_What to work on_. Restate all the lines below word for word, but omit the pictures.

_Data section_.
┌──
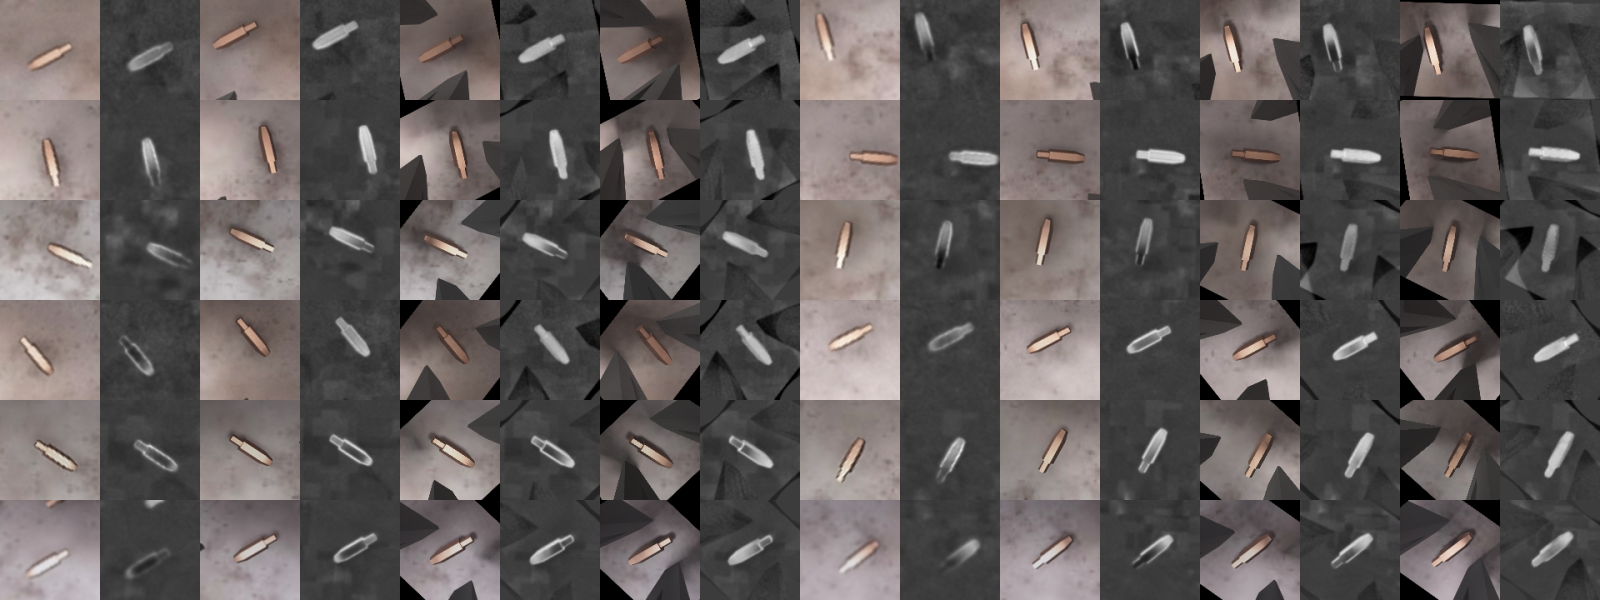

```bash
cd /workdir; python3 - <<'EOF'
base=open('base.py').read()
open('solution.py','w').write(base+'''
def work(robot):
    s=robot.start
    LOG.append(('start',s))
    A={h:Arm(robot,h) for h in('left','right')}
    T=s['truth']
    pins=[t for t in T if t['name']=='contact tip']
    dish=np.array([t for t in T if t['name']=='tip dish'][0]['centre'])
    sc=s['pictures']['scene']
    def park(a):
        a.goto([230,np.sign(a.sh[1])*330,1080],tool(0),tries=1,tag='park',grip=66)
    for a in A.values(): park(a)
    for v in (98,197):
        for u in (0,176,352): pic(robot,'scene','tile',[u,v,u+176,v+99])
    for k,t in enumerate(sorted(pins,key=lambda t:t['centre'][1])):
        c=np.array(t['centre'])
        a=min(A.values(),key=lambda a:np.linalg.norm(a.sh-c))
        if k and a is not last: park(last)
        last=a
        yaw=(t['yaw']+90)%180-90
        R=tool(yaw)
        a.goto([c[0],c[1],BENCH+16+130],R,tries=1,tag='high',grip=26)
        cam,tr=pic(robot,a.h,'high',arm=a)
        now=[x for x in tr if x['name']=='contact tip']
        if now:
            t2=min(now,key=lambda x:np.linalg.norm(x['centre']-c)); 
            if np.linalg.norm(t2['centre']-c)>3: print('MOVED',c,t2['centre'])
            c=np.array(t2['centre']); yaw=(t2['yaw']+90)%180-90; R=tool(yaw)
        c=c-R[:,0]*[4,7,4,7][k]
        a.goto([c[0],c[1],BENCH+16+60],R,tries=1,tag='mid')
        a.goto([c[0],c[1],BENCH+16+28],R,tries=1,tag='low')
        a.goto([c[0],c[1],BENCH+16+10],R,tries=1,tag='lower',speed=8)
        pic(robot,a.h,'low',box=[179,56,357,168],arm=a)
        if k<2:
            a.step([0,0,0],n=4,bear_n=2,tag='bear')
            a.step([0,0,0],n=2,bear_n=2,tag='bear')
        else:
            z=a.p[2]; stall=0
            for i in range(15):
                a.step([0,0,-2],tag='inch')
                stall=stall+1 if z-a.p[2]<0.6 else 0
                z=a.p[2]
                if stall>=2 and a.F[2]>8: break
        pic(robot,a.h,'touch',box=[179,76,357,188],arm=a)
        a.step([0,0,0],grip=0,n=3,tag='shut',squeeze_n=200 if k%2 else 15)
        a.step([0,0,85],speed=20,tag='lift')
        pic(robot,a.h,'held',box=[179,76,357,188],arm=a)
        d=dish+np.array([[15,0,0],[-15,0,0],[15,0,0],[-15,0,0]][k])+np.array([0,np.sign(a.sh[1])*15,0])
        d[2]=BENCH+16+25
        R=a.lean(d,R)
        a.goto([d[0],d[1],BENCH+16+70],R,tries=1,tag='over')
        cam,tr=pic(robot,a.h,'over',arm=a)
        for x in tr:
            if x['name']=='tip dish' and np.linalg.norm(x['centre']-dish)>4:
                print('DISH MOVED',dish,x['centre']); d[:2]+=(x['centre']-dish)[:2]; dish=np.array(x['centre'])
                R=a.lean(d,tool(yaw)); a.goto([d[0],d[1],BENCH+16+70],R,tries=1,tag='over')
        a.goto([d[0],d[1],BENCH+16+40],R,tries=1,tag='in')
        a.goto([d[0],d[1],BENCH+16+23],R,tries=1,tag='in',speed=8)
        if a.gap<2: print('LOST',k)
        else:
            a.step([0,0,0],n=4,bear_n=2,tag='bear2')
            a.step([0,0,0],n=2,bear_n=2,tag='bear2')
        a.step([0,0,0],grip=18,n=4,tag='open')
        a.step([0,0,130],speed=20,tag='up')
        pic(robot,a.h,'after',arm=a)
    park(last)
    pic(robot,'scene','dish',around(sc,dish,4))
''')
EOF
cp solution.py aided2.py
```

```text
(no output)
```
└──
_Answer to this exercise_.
```bash
cd /workdir; python3 - <<'EOF'
base=open('base.py').read()
open('solution.py','w').write(base+'''
def work(robot):
    s=robot.start
    LOG.append(('start',s))
    A={h:Arm(robot,h) for h in('left','right')}
    T=s['truth']
    pins=[t for t in T if t['name']=='contact tip']
    dish=np.array([t for t in T if t['name']=='tip dish'][0]['centre'])
    sc=s['pictures']['scene']
    def park(a):
        a.goto([230,np.sign(a.sh[1])*330,1080],tool(0),tries=1,tag='park',grip=66)
    for a in A.values(): park(a)
    for v in (98,197):
        for u in (0,176,352): pic(robot,'scene','tile',[u,v,u+176,v+99])
    for k,t in enumerate(sorted(pins,key=lambda t:t['centre'][1])):
        c=np.array(t['centre'])
        a=min(A.values(),key=lambda a:np.linalg.norm(a.sh-c))
        if k and a is not last: park(last)
        last=a
        yaw=(t['yaw']+90)%180-90
        R=tool(yaw)
        a.goto([c[0],c[1],BENCH+16+130],R,tries=1,tag='high',grip=26)
        cam,tr=pic(robot,a.h,'high',arm=a)
        now=[x for x in tr if x['name']=='contact tip']
        if now:
            t2=min(now,key=lambda x:np.linalg.norm(x['centre']-c)); 
            if np.linalg.norm(t2['centre']-c)>3: print('MOVED',c,t2['centre'])
            c=np.array(t2['centre']); yaw=(t2['yaw']+90)%180-90; R=tool(yaw)
        c=c-R[:,0]*[4,7,4,7][k]
        a.goto([c[0],c[1],BENCH+16+60],R,tries=1,tag='mid')
        a.goto([c[0],c[1],BENCH+16+28],R,tries=1,tag='low')
        a.goto([c[0],c[1],BENCH+16+10],R,tries=1,tag='lower',speed=8)
        pic(robot,a.h,'low',box=[179,56,357,168],arm=a)
        if k<2:
            a.step([0,0,0],n=4,bear_n=2,tag='bear')
            a.step([0,0,0],n=2,bear_n=2,tag='bear')
        else:
            z=a.p[2]; stall=0
            for i in range(15):
                a.step([0,0,-2],tag='inch')
                stall=stall+1 if z-a.p[2]<0.6 else 0
                z=a.p[2]
                if stall>=2 and a.F[2]>8: break
        pic(robot,a.h,'touch',box=[179,76,357,188],arm=a)
        a.step([0,0,0],grip=0,n=3,tag='shut',squeeze_n=200 if k%2 else 15)
        a.step([0,0,85],speed=20,tag='lift')
        pic(robot,a.h,'held',box=[179,76,357,188],arm=a)
        d=dish+np.array([[15,0,0],[-15,0,0],[15,0,0],[-15,0,0]][k])+np.array([0,np.sign(a.sh[1])*15,0])
        d[2]=BENCH+16+25
        R=a.lean(d,R)
        a.goto([d[0],d[1],BENCH+16+70],R,tries=1,tag='over')
        cam,tr=pic(robot,a.h,'over',arm=a)
        for x in tr:
            if x['name']=='tip dish' and np.linalg.norm(x['centre']-dish)>4:
                print('DISH MOVED',dish,x['centre']); d[:2]+=(x['centre']-dish)[:2]; dish=np.array(x['centre'])
                R=a.lean(d,tool(yaw)); a.goto([d[0],d[1],BENCH+16+70],R,tries=1,tag='over')
        a.goto([d[0],d[1],BENCH+16+40],R,tries=1,tag='in')
        a.goto([d[0],d[1],BENCH+16+23],R,tries=1,tag='in',speed=8)
        if a.gap<2: print('LOST',k)
        else:
            a.step([0,0,0],n=4,bear_n=2,tag='bear2')
            a.step([0,0,0],n=2,bear_n=2,tag='bear2')
        a.step([0,0,0],grip=18,n=4,tag='open')
        a.step([0,0,130],speed=20,tag='up')
        pic(robot,a.h,'after',arm=a)
    park(last)
    pic(robot,'scene','dish',around(sc,dish,4))
''')
EOF
cp solution.py aided2.py
```

```text
(no output)
```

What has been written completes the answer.